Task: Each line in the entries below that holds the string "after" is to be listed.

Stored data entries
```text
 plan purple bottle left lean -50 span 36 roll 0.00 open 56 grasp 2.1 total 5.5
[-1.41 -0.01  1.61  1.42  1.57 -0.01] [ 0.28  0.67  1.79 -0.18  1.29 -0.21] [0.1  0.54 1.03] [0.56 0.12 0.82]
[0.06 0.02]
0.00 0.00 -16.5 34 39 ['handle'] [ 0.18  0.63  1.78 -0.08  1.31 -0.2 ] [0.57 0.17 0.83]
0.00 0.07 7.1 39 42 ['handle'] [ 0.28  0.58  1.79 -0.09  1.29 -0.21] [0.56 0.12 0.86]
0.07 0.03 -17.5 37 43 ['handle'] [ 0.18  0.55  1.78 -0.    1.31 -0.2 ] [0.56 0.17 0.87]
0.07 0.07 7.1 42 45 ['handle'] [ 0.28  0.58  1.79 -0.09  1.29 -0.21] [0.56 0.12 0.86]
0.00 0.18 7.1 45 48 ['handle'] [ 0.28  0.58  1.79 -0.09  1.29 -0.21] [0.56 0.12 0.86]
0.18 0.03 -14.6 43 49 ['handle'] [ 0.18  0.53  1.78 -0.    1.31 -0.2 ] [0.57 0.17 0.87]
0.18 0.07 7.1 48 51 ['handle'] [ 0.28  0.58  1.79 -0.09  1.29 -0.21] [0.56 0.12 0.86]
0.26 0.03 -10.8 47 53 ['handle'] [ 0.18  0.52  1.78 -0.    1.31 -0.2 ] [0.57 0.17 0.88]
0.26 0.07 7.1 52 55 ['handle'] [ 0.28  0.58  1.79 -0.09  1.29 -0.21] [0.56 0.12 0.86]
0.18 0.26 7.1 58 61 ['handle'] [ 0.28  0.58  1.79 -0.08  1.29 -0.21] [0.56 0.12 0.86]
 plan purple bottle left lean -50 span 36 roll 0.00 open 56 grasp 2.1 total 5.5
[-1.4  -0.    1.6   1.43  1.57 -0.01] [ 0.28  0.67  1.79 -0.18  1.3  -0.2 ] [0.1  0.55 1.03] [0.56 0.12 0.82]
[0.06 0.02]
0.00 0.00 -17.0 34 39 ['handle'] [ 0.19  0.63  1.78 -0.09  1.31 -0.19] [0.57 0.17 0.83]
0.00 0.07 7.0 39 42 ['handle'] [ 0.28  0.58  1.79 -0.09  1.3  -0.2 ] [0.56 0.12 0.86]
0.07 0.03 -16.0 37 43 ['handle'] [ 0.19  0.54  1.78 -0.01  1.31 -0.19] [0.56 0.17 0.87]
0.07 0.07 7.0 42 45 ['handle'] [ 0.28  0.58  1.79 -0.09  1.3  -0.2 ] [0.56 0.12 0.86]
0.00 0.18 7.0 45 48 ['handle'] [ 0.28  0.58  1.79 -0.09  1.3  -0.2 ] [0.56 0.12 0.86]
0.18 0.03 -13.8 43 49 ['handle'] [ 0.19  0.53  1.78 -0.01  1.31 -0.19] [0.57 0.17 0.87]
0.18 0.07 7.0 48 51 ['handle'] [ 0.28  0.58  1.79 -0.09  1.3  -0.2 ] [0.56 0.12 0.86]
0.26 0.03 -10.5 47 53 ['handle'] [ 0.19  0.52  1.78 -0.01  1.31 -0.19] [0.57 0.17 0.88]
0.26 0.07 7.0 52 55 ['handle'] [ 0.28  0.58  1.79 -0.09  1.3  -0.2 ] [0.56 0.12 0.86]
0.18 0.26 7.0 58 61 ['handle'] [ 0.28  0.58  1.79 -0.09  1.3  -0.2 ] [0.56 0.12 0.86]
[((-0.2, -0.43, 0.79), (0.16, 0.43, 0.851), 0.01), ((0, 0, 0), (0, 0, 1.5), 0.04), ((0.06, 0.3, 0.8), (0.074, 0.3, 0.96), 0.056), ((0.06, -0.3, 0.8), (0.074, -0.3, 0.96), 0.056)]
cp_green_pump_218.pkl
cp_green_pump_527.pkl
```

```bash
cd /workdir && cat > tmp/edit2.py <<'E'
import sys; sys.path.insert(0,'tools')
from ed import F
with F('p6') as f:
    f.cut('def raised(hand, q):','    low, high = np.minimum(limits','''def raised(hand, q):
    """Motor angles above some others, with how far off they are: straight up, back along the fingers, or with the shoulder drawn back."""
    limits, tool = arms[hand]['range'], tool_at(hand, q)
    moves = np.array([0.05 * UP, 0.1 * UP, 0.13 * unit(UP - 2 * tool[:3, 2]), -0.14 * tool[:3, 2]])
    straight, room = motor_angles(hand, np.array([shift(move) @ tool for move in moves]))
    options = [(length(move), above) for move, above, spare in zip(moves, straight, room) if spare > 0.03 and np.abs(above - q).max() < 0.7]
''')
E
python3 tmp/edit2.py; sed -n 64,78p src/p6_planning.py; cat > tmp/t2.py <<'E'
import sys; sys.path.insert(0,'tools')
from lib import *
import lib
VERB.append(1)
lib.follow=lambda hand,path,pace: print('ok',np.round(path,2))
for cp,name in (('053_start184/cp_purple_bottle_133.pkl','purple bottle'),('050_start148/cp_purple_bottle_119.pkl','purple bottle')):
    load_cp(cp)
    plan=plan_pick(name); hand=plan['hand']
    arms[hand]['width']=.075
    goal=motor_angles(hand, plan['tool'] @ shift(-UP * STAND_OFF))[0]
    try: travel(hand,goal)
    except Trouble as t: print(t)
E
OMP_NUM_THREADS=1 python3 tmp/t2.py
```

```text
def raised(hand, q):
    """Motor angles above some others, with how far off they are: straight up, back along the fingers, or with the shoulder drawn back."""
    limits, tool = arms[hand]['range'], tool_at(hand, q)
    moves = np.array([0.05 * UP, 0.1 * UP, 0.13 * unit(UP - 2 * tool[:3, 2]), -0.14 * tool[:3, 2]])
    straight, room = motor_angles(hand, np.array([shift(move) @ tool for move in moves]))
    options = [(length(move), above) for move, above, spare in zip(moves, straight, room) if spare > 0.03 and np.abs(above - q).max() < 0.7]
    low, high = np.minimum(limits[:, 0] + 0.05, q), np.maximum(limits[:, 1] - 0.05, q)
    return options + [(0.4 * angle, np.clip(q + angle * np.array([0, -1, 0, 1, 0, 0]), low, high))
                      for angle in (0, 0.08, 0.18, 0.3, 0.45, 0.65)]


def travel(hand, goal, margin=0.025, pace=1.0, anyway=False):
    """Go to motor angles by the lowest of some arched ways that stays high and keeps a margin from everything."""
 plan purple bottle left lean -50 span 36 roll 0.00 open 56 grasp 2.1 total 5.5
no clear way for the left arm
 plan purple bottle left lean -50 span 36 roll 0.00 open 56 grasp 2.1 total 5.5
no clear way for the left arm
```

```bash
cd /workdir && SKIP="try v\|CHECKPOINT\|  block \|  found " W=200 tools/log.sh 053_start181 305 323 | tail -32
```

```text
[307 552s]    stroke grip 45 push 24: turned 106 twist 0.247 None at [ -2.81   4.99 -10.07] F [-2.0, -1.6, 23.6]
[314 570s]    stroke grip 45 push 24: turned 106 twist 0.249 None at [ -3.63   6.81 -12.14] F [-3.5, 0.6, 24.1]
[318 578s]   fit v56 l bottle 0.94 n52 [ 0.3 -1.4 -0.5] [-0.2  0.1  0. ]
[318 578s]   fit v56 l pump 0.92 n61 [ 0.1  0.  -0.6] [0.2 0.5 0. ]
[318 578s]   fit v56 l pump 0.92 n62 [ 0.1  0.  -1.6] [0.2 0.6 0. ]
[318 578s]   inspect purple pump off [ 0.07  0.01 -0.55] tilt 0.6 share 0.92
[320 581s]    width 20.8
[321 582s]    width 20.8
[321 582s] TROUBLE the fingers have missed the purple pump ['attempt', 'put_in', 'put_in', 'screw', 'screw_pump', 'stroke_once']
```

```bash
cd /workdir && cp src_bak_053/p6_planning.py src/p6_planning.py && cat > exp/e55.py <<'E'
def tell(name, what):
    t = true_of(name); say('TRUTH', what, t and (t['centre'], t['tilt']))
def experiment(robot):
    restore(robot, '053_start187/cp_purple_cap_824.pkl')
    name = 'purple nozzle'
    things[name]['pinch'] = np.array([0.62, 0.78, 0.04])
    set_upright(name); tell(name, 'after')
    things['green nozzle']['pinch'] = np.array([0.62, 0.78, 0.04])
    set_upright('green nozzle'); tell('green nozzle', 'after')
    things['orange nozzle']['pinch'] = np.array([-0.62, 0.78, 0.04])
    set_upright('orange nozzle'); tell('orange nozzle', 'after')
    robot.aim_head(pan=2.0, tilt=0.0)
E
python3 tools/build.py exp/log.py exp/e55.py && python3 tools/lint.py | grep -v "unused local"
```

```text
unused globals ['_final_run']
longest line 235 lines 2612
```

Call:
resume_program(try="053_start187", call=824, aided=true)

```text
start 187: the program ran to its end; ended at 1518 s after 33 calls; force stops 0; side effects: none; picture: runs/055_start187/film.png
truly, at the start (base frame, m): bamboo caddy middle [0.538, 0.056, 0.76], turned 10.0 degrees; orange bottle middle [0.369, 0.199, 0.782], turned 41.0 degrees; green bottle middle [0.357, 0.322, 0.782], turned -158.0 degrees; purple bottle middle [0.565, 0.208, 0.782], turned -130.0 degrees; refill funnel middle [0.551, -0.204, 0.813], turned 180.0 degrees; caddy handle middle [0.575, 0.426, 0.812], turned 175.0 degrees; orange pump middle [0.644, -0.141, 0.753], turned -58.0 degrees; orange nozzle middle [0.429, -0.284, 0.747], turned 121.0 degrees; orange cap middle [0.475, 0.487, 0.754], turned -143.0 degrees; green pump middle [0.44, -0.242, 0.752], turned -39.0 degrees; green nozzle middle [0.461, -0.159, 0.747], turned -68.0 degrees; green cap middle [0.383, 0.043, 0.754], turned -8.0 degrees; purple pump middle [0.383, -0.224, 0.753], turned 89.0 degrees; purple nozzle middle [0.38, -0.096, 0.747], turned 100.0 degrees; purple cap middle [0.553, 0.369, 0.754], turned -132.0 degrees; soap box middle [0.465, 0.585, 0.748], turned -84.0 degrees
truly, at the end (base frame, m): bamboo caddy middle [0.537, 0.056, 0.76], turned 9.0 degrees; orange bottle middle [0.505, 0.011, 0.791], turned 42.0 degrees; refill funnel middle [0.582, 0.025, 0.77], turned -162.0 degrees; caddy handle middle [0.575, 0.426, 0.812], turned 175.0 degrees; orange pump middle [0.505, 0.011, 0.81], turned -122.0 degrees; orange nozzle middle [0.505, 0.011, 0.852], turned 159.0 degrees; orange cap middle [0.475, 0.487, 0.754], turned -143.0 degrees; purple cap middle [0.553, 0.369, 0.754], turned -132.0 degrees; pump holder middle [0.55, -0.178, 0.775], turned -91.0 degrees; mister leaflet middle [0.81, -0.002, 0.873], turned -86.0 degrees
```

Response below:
    set_upright(name); tell(name, 'after')
    set_upright('green nozzle'); tell('green nozzle', 'after')
    set_upright('orange nozzle'); tell('orange nozzle', 'after')
start 187: the program ran to its end; ended at 1518 s after 33 calls; force stops 0; side effects: none; picture: runs/055_start187/film.png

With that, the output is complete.